The theologian Margot Käßmann ends her column at the "Bild am Sonntag". Since Pentecost 2014, she had regularly commented on everyday topics from a Christian point of view, including the coexistence of generations, the situation of women and children, and health care. This resulted in 454 contributions.

The former Bishop of Hanover and former Chairwoman of the Council of the Evangelical Church in Germany is now taking her 65th birthday on June 3 as an opportunity to end the column.

"It was a pleasure for me to be able to write the column and to give you a Bible verse every week," the theologian writes to her readers. In her last column on Pentecost Sunday, Käßmann also justified her cut with the "constant criticism" that increasingly burdened her.

"Anyone who expresses an opinion today is immediately pilloried, insulted and defamed by those with a different opinion," she writes. "The culture of discussion is absolutely brutalized by the so-called social media. People lack any decency, they snot their rejection into the keys in a personally insulting way without being addressed." She likes to discuss. "But not in a defamatory way. I don't have to do that to myself anymore."

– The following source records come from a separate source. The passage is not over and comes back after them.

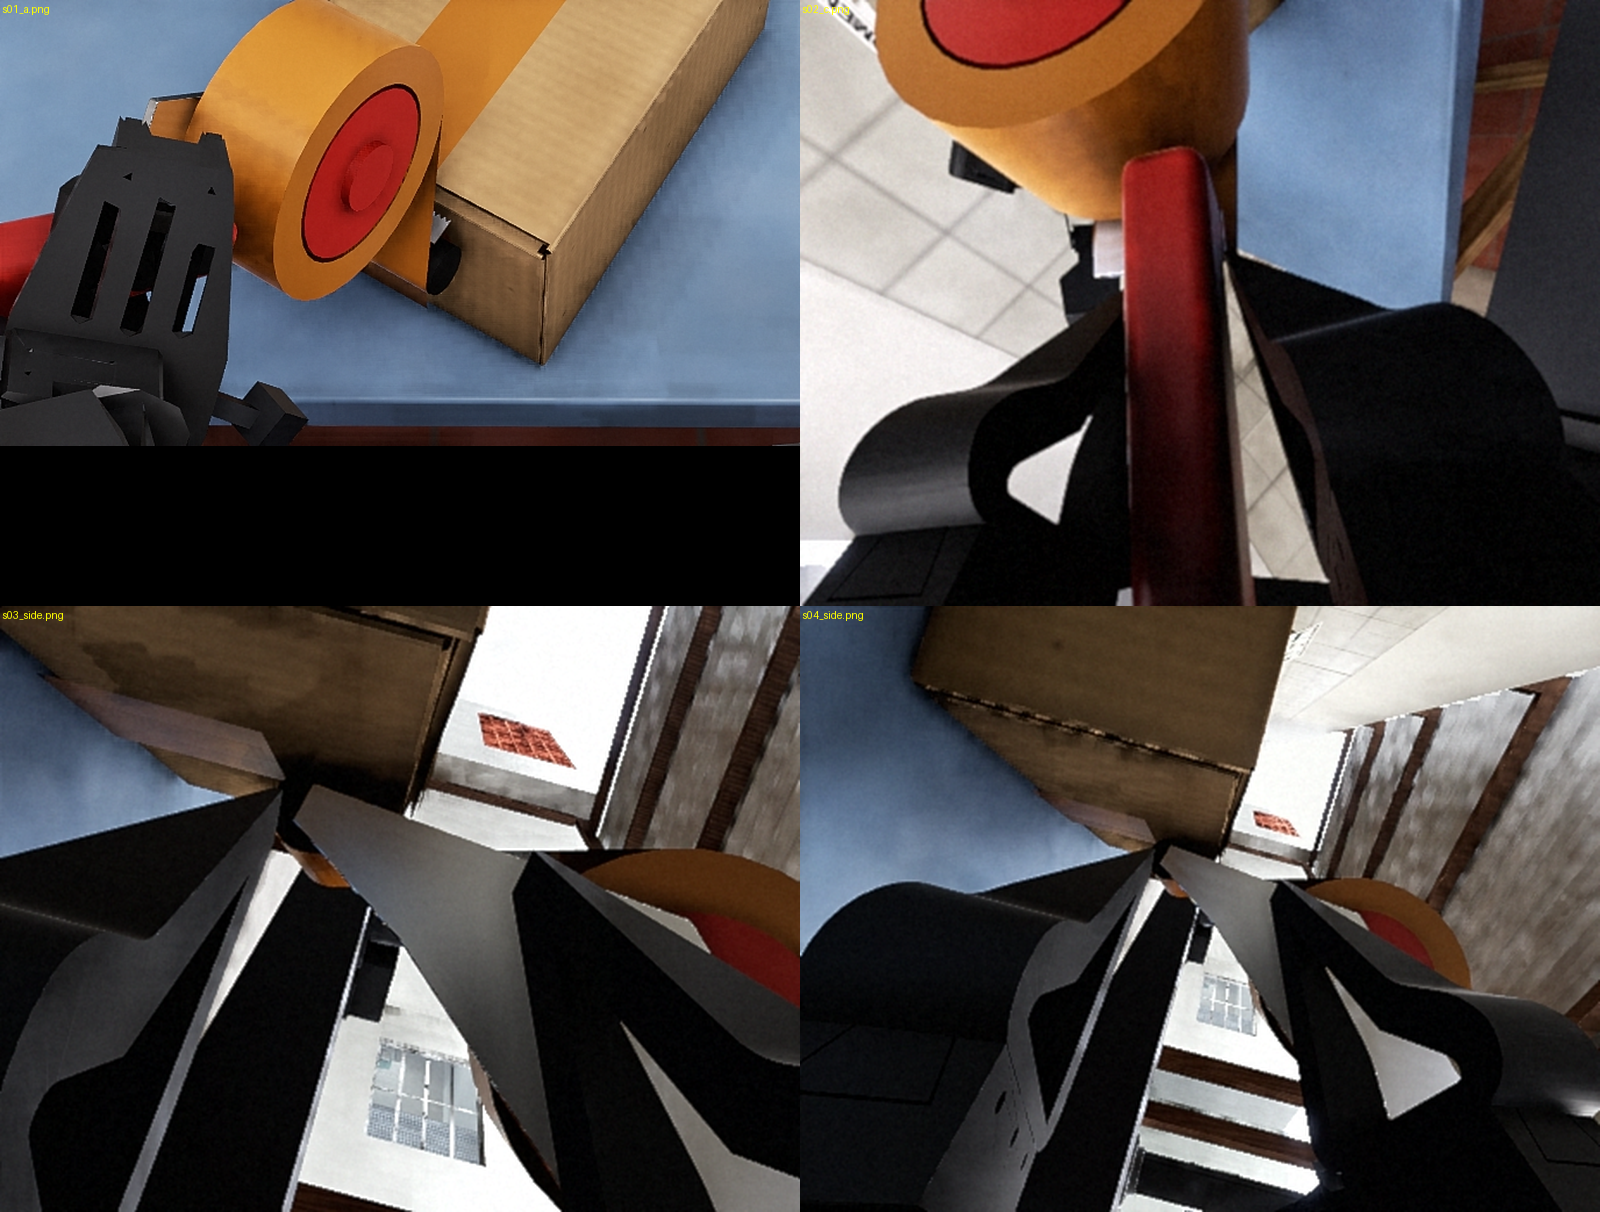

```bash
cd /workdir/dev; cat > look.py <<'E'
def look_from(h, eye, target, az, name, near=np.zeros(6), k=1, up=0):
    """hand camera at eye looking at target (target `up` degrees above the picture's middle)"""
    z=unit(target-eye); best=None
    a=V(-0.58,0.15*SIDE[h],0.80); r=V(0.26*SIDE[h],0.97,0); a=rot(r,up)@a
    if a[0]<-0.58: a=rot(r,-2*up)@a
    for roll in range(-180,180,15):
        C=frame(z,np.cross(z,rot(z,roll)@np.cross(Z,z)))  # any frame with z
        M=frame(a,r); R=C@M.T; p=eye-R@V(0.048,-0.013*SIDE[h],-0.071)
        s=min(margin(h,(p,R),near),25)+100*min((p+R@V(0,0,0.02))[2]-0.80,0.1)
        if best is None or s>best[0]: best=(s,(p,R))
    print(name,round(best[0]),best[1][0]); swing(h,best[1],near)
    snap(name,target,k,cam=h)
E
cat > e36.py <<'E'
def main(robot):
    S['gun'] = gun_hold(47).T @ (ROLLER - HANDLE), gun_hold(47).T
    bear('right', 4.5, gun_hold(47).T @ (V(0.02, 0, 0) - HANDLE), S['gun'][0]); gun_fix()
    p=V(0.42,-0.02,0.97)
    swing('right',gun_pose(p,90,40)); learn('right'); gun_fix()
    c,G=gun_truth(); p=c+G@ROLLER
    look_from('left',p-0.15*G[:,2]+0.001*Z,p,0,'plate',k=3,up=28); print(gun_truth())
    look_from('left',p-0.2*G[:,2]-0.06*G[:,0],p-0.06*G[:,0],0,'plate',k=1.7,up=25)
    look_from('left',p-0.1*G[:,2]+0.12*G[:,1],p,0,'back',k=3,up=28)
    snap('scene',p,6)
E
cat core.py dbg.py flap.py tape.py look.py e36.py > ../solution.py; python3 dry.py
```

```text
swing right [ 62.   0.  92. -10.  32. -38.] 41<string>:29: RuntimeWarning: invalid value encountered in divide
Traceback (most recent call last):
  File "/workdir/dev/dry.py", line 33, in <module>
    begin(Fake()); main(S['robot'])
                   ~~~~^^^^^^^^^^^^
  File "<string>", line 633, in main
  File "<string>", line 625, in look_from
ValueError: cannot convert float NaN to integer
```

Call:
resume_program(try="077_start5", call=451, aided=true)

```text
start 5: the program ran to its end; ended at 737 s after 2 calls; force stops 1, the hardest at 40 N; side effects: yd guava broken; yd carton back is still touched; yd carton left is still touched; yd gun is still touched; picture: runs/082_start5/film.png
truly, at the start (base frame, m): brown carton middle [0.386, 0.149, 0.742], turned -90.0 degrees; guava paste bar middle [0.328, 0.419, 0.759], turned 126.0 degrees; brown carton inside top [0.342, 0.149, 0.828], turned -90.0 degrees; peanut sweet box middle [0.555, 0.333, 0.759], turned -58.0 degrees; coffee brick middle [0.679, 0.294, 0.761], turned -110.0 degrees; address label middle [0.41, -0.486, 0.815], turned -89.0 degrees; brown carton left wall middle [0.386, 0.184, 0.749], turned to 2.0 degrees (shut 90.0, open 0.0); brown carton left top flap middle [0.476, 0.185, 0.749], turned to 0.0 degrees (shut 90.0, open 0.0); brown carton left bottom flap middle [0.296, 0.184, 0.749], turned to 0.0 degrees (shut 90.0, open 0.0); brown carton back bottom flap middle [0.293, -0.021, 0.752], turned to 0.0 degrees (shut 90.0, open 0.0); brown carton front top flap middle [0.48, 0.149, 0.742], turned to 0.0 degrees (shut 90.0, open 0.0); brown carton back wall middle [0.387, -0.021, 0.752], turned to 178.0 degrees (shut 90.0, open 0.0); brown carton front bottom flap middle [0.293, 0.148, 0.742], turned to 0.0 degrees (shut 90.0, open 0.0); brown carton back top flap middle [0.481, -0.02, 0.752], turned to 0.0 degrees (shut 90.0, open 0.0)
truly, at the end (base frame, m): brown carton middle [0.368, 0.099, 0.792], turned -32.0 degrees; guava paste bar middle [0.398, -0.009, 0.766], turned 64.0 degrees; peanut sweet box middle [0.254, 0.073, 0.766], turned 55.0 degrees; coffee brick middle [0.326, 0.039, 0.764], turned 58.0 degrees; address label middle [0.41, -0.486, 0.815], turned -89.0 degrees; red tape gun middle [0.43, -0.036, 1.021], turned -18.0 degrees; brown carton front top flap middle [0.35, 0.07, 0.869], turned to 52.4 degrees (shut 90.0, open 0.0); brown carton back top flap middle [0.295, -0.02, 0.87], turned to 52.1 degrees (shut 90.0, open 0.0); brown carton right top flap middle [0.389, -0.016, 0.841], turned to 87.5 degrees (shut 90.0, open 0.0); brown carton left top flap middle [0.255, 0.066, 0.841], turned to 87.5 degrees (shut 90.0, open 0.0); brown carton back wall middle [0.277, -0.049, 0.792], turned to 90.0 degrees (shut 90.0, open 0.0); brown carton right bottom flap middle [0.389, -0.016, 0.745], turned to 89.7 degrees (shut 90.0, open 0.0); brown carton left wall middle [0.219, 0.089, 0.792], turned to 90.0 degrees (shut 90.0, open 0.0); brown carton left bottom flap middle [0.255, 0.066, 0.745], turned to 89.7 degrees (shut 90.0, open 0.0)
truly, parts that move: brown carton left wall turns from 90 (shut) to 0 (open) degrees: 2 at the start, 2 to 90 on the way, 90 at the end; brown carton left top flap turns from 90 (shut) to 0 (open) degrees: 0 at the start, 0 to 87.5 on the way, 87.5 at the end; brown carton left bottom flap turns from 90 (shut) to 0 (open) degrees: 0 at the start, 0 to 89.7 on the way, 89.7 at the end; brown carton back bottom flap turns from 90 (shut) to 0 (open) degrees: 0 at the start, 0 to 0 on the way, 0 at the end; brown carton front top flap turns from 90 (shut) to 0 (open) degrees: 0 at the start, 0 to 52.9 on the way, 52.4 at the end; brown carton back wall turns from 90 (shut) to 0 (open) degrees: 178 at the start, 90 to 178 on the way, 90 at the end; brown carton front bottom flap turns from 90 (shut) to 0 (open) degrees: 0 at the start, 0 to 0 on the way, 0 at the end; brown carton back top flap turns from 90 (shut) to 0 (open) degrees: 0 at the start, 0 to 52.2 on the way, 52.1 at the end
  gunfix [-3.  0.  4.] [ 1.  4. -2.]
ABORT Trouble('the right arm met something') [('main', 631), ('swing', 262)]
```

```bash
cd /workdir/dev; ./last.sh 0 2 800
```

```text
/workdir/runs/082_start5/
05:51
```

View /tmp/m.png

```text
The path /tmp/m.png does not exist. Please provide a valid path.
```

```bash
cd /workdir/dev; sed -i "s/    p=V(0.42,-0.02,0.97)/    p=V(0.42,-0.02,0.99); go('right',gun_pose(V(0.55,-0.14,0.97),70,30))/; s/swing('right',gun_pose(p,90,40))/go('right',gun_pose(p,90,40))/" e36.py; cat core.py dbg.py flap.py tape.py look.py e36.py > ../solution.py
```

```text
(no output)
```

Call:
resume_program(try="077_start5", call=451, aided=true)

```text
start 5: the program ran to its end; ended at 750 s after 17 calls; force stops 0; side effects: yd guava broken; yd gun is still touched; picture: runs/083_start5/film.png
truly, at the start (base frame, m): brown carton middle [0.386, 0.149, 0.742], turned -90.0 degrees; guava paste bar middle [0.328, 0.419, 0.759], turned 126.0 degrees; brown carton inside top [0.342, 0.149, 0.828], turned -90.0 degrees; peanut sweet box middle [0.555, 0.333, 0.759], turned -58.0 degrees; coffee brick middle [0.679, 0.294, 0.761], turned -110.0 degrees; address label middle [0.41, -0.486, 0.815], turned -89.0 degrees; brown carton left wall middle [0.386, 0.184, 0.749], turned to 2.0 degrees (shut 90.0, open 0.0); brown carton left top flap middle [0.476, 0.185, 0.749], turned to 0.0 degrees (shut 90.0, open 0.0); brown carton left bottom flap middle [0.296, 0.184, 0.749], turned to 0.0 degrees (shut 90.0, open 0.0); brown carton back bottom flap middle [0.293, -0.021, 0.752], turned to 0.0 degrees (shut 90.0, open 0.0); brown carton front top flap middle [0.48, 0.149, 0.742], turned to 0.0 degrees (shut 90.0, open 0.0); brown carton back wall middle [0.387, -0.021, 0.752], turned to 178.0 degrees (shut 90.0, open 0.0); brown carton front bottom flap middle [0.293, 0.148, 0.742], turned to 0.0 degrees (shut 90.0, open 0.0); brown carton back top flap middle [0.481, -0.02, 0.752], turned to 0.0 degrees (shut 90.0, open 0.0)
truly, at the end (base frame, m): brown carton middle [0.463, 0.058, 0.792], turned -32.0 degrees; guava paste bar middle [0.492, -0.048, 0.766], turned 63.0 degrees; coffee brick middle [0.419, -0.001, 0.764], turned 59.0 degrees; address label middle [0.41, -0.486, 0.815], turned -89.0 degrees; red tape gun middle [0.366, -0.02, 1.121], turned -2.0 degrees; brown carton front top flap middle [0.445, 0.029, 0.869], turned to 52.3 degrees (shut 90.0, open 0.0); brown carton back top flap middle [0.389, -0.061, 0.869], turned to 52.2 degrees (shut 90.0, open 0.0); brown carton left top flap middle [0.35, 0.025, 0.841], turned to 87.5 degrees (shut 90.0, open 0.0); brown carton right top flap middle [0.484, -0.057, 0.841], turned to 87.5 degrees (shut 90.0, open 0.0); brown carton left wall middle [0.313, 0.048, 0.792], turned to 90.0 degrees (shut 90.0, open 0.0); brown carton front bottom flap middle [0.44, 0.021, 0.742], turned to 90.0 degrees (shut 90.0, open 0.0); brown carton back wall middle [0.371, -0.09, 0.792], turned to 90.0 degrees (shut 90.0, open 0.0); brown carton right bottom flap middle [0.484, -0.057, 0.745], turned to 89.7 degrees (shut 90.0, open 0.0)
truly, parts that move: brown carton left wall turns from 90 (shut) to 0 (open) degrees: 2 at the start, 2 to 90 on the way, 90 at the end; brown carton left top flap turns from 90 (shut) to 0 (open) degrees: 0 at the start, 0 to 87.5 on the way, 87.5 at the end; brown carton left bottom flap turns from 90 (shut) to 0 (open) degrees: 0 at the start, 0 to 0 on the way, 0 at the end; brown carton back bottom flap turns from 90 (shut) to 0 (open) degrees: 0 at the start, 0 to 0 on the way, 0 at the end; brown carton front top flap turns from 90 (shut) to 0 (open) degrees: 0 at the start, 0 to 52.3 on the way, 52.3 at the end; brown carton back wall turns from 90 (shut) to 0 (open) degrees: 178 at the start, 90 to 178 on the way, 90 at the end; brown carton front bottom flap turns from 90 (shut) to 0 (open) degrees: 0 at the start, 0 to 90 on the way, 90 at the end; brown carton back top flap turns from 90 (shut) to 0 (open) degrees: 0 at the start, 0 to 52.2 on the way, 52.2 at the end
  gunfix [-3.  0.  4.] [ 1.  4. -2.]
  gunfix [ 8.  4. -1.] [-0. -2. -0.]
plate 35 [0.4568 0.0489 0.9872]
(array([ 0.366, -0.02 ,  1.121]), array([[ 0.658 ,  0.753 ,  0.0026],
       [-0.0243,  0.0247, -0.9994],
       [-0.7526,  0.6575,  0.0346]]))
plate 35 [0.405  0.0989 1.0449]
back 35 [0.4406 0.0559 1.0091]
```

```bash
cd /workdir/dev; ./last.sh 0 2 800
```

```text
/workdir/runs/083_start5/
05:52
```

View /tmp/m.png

In addition, she now wants to make room for younger people, Käßmann told the Evangelical Press Service. As a result, she will now also hand over other tasks. For example, she has cancelled invitations to political talk shows, and she will also end her two podcasts at NDR and the Droemer Knaur publishing group, as well as resign from her honorary post as an ambassador for the children's charity terre des hommes and resign from various boards of trustees.